Roekiah dimakamkan di Kober Hulu, Jatinegara, Jakarta. Pemakamannya dihadiri oleh banyak elemen penting kenegaraan, mulai dari para artis hingga menteri Pendidikan saat itu, Ki Hajar Dewantara.
"Tulisan-tulisan mengenai Roekiah yang diterbitkan setelah kematiannya (1945), sering kali menyebutkan bahwa ia adalah idola dalam industri perfilman Indonesia," tulis Ekky Imanjaya. Ia menulis dalam bukunya berjudul A to Z About Indonesian Film, terbitan tahun 2006.
"Roekiah adalah ikon kecantikan pertama dalam industri perfilman Indonesia.
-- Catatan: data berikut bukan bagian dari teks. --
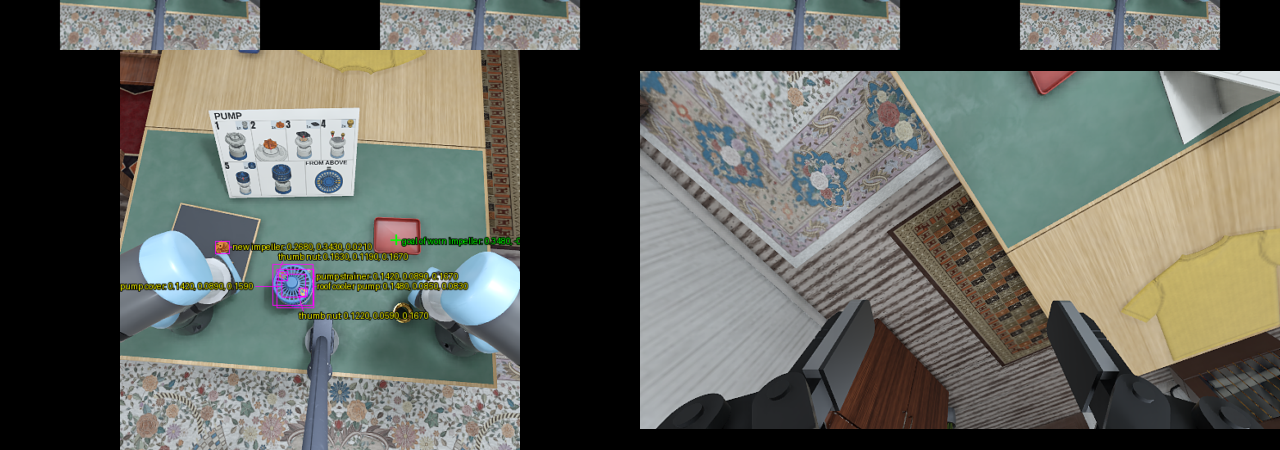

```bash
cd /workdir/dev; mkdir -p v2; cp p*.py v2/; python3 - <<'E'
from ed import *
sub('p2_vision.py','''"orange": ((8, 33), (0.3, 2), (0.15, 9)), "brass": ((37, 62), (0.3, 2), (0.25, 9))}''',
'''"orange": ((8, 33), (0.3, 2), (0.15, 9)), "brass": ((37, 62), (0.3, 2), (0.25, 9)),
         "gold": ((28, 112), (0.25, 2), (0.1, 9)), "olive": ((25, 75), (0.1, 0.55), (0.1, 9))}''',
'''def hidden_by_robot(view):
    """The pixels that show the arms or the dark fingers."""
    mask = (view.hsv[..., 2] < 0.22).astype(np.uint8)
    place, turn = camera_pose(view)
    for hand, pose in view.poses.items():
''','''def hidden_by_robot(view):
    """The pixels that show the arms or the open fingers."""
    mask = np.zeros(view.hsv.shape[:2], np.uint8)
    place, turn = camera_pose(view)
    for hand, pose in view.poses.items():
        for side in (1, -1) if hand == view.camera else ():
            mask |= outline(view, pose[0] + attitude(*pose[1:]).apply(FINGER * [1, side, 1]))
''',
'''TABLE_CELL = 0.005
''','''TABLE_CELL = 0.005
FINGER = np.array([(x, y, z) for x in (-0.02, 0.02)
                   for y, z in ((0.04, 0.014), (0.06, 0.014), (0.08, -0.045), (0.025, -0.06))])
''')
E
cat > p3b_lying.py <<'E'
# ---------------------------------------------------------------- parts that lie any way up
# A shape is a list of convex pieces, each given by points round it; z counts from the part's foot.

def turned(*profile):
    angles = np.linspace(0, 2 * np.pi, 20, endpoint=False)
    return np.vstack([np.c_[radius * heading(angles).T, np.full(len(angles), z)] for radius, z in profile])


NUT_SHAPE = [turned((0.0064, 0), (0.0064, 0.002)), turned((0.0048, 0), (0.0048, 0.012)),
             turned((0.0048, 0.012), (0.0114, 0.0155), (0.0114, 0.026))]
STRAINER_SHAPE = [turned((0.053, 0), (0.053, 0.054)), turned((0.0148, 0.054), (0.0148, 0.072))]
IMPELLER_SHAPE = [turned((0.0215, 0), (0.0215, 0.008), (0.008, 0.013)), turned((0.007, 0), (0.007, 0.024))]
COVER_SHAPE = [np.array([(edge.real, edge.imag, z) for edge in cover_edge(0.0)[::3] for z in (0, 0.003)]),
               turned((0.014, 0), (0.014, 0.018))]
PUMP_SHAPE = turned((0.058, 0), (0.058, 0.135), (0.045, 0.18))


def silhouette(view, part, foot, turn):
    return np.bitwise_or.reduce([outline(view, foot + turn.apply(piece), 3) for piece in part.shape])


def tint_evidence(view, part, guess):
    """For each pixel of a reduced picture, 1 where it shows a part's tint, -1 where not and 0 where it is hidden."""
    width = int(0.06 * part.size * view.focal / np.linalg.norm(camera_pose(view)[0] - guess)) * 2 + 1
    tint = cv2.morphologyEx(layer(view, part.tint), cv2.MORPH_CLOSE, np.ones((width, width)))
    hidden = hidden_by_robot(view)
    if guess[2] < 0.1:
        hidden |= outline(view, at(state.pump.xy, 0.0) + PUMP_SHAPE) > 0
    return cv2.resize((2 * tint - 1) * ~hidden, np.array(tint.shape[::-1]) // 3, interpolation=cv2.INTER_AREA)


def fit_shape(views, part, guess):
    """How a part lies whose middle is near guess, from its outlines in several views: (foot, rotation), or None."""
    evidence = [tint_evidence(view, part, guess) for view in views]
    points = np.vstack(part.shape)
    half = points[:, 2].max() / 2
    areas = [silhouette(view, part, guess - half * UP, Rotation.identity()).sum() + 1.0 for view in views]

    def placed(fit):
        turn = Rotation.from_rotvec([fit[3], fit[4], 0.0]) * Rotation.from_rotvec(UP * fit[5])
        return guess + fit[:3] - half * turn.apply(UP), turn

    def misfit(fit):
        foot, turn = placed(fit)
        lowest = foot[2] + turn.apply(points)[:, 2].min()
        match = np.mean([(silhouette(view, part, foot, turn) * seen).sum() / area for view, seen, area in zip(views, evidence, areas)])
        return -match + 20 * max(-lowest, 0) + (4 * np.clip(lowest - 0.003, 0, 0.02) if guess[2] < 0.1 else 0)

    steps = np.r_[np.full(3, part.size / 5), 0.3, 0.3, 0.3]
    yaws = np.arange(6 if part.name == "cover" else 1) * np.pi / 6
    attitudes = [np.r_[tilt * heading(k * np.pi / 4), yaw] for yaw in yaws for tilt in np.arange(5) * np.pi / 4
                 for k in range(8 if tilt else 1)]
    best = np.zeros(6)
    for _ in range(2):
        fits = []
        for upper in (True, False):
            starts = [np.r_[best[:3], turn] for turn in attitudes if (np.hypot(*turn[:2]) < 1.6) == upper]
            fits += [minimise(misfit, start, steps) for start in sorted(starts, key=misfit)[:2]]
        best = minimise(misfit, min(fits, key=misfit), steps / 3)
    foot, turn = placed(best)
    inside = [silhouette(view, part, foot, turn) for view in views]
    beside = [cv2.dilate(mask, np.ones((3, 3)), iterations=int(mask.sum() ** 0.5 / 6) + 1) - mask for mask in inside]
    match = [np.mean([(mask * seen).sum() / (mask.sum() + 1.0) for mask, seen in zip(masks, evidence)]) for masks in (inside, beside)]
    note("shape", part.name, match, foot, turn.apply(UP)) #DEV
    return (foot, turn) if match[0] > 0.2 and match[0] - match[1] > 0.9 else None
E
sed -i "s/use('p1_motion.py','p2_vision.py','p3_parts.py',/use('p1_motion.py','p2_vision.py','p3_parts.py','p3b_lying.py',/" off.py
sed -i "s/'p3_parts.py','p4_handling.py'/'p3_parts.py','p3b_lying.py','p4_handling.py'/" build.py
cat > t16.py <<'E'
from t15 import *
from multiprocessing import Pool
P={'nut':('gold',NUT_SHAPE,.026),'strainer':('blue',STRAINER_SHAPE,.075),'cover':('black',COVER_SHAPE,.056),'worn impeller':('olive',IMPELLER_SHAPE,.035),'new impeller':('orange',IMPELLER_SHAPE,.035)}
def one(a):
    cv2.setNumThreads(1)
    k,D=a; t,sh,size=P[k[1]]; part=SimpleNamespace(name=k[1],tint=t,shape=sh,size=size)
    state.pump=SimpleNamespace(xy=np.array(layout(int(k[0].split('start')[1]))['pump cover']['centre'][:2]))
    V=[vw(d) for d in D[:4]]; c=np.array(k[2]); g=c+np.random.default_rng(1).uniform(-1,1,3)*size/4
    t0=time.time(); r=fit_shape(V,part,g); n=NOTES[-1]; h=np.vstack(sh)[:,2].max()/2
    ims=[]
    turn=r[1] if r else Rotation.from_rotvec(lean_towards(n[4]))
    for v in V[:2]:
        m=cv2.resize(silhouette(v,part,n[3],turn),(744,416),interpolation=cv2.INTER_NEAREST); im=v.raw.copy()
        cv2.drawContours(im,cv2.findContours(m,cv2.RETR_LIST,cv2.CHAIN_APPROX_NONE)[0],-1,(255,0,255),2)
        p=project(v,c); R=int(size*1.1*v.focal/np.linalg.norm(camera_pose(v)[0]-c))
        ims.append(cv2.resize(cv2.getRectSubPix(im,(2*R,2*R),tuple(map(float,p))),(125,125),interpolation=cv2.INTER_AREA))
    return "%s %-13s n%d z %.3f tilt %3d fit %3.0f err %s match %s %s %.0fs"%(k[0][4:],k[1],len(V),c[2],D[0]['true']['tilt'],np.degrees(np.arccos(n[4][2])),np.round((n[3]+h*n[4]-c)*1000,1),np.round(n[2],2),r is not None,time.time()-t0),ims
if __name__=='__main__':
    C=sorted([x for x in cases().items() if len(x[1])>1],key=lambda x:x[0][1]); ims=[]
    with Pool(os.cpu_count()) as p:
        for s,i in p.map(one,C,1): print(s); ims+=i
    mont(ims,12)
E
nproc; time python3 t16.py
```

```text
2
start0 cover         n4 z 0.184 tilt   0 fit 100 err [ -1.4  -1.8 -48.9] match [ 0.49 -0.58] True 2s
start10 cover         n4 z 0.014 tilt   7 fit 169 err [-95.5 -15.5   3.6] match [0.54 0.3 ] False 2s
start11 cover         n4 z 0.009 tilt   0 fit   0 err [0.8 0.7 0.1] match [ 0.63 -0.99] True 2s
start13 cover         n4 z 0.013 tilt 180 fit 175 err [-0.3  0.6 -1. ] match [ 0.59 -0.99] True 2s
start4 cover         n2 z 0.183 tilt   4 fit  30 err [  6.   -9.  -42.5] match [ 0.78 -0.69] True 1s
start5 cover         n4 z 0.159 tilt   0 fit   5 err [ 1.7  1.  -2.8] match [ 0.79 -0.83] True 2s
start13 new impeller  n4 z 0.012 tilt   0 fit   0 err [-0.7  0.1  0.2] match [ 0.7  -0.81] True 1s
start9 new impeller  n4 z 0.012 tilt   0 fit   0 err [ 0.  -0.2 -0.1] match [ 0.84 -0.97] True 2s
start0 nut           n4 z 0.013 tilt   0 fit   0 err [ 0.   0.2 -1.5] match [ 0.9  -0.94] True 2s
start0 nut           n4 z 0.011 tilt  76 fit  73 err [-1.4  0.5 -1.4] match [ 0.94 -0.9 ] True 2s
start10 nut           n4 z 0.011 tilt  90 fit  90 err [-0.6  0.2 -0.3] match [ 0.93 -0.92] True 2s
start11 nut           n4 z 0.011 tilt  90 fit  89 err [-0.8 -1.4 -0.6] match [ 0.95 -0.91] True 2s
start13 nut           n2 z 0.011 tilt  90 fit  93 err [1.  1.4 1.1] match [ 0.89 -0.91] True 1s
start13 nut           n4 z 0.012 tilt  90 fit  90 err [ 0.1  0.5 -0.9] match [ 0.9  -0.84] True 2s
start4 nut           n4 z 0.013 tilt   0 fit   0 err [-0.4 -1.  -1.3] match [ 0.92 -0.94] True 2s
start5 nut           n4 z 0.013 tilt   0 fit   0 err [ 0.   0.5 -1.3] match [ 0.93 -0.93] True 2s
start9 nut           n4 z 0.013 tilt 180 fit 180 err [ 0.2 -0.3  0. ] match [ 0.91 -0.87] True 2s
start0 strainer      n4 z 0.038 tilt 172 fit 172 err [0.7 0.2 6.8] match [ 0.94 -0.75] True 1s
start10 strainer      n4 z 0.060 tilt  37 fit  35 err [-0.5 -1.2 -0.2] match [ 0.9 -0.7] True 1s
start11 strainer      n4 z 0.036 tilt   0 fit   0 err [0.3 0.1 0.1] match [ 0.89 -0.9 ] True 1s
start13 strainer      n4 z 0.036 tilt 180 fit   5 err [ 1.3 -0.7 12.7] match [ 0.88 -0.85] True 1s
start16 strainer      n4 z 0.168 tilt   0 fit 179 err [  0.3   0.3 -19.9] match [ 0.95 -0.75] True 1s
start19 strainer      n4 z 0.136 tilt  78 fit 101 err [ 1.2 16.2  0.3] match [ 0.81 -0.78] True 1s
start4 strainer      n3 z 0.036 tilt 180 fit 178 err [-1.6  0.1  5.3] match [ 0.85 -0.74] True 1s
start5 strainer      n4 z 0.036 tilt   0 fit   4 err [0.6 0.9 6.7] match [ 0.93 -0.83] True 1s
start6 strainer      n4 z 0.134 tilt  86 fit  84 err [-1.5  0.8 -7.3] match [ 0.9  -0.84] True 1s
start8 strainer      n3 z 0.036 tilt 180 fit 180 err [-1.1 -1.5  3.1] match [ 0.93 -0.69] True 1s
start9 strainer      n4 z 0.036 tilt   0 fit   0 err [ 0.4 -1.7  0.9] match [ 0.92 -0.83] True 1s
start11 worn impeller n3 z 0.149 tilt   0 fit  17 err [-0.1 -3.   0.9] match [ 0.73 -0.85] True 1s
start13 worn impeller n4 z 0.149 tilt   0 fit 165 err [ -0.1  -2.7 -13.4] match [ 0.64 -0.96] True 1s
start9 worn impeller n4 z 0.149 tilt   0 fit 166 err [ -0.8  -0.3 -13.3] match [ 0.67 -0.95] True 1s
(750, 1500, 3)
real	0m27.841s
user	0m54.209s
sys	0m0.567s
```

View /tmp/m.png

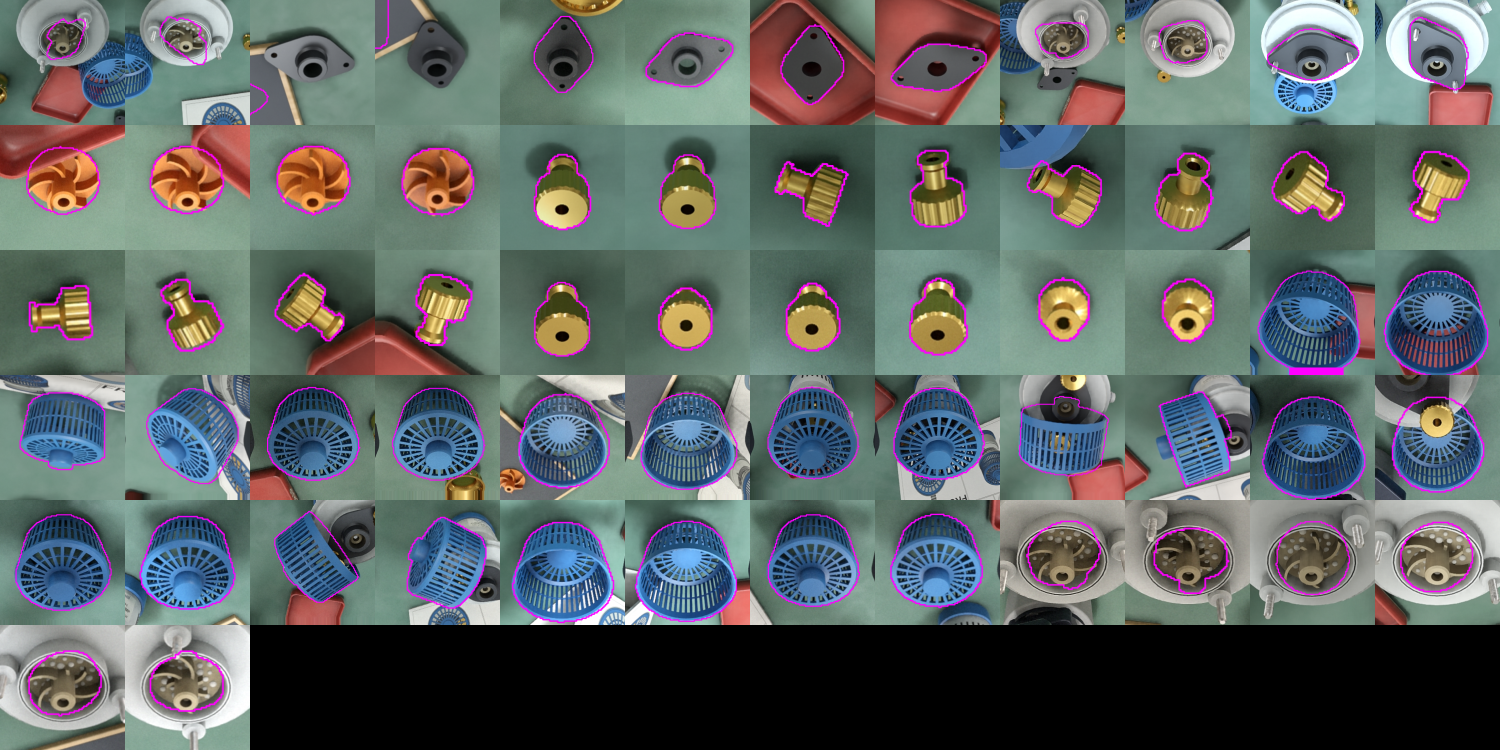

Ia juga menyebut Roekiah dan Rd Mochtar sebagai selebriti yang memperkenalkan konsep 'bintang pelaris' pada perfilman dalam negeri," tambahnya.
"Bakatnya dalam dunia perfilman, merupakan bakat alami yang merupakan perpaduan pribadinya dengan pancaran kelembutan keayuan wajahnya yang penuh romantik," pungkasnya.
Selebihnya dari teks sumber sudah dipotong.